John Bapst (born Johannes Bapst; December 17, 1815 – November 2, 1887) was a Swiss Jesuit missionary and educator who became the first president of Boston College.

== Early life ==

Bapst was born on December 17, 1815, in La Roche, in the Canton of Fribourg in Switzerland. One of three sons, his parents were prosperous farmers. Bapst attended schools in his village from an early age. At the age of twelve, he began his studies at Collège Saint-Michel in the city of Fribourg, progressing through the classical courses of grammar, humanities, rhetoric, and philosophy.

On September 30, 1835, having completed only the first of his two years of philosophy, Bapst was admitted into the novitiate in Estavayer-le-Lac, and entered the Society of Jesus. After a year, the novitiate moved to Brig-Glis in Valais. That year, Bapst's older brother, Joseph, also entered the novitiate in Brig. After twelve years in Jesuit formation, Joseph left the order and eventually became the rector of Collège Saint-Michel. In September 1837, Bapst completed his noviceship and began his philosophical studies at the Jesuit scholasticate in Fribourg. This was followed by one year of studying rhetoric.
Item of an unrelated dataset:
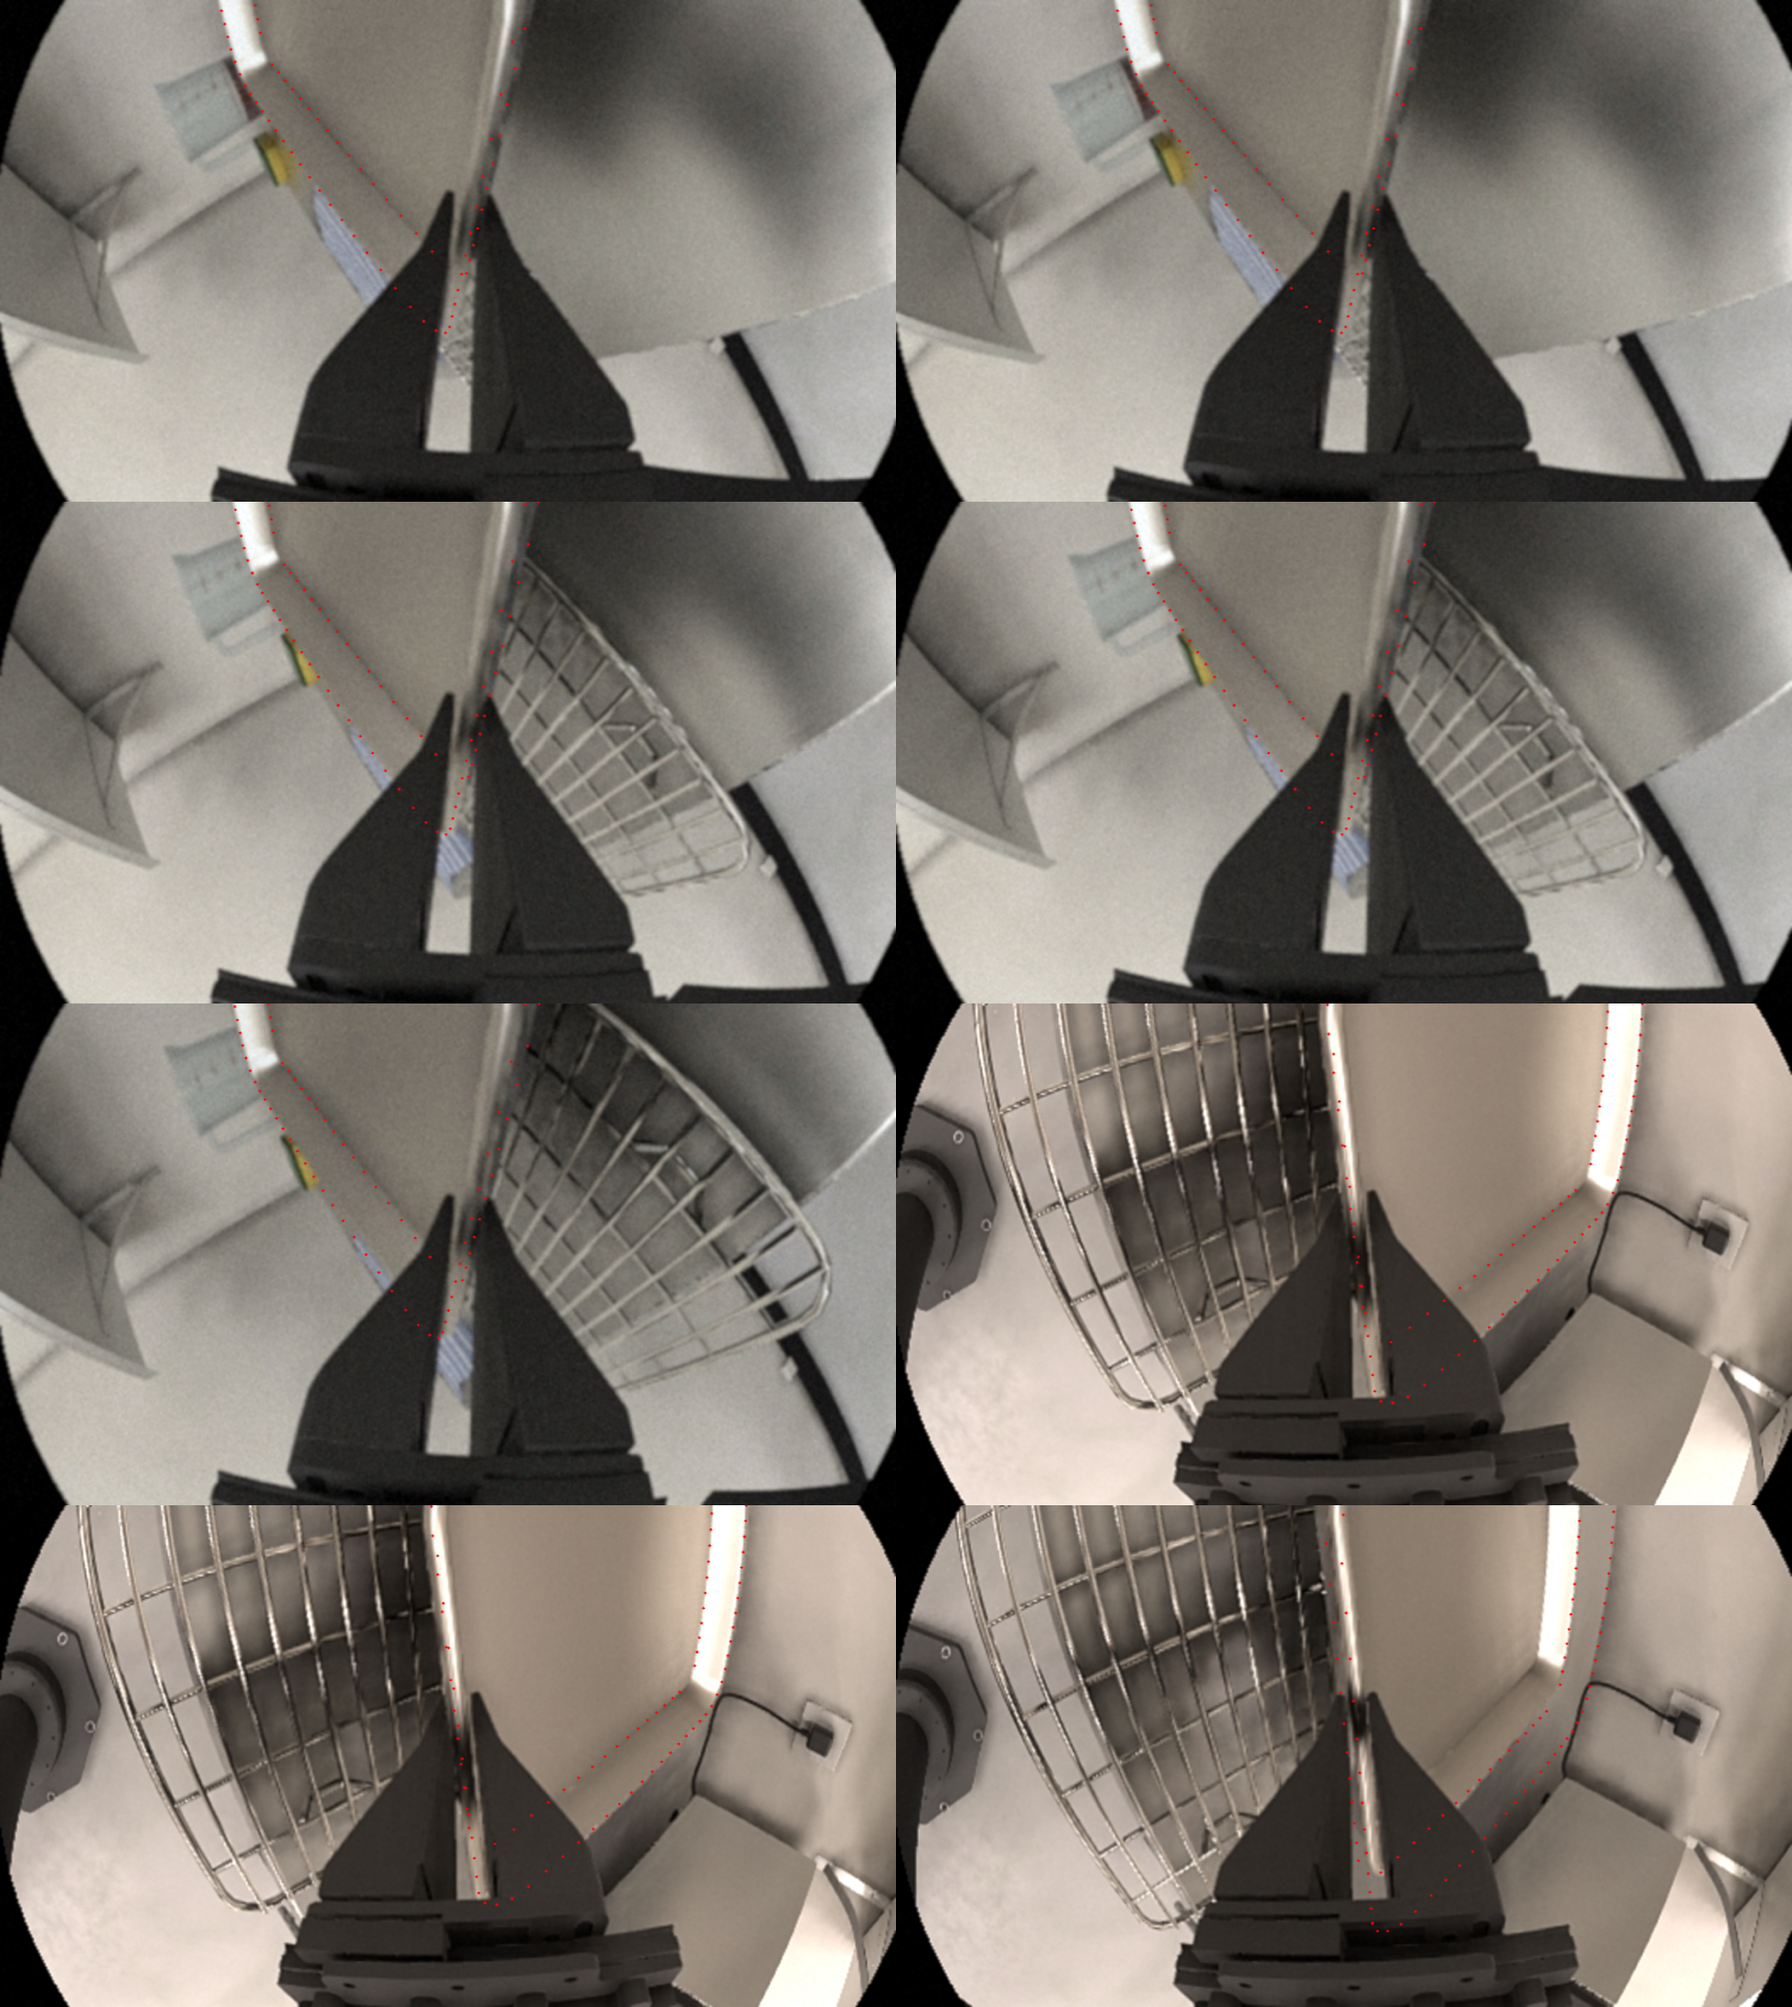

In 1840, Bapst became a professor at Collége Saint-Michel, teaching rudiments and grammar for three years. He began his four years of theological studies in 1843, and on December 31, 1846, was ordained a priest by Étienne Marilley, the Bishop of Lausanne and Geneva.

== Missionary in Maine ==

Following the defeat of the Catholic cantons in the Sonderbund War of 1847, the Jesuits were expelled from Switzerland. Bapst was sent to Notre Dame d'Ay in France to complete his tertianship. In May 1848, the Jesuit provincial superior of Upper Germany directed Bapst that he would become a missionary in the United States. Bapst was greatly upset, desiring neither to work in the Jesuit missions nor move to America. He acquiesced, however, and left for Antwerp, Belgium, from which he sailed to New York City with 40 fellow Swiss Jesuits, arriving in late May.

=== Old Town ===
Despite Bapst speaking neither English nor any Indian language nor being familiar with the customs of the United States, the provincial superior of the Jesuit Maryland province sent Bapst to the mission to the Penobscot Indians in Old Town, Maine, where he would remain for three years. He sailed to Boston, Massachusetts, with another Jesuit and then alone onto Maine.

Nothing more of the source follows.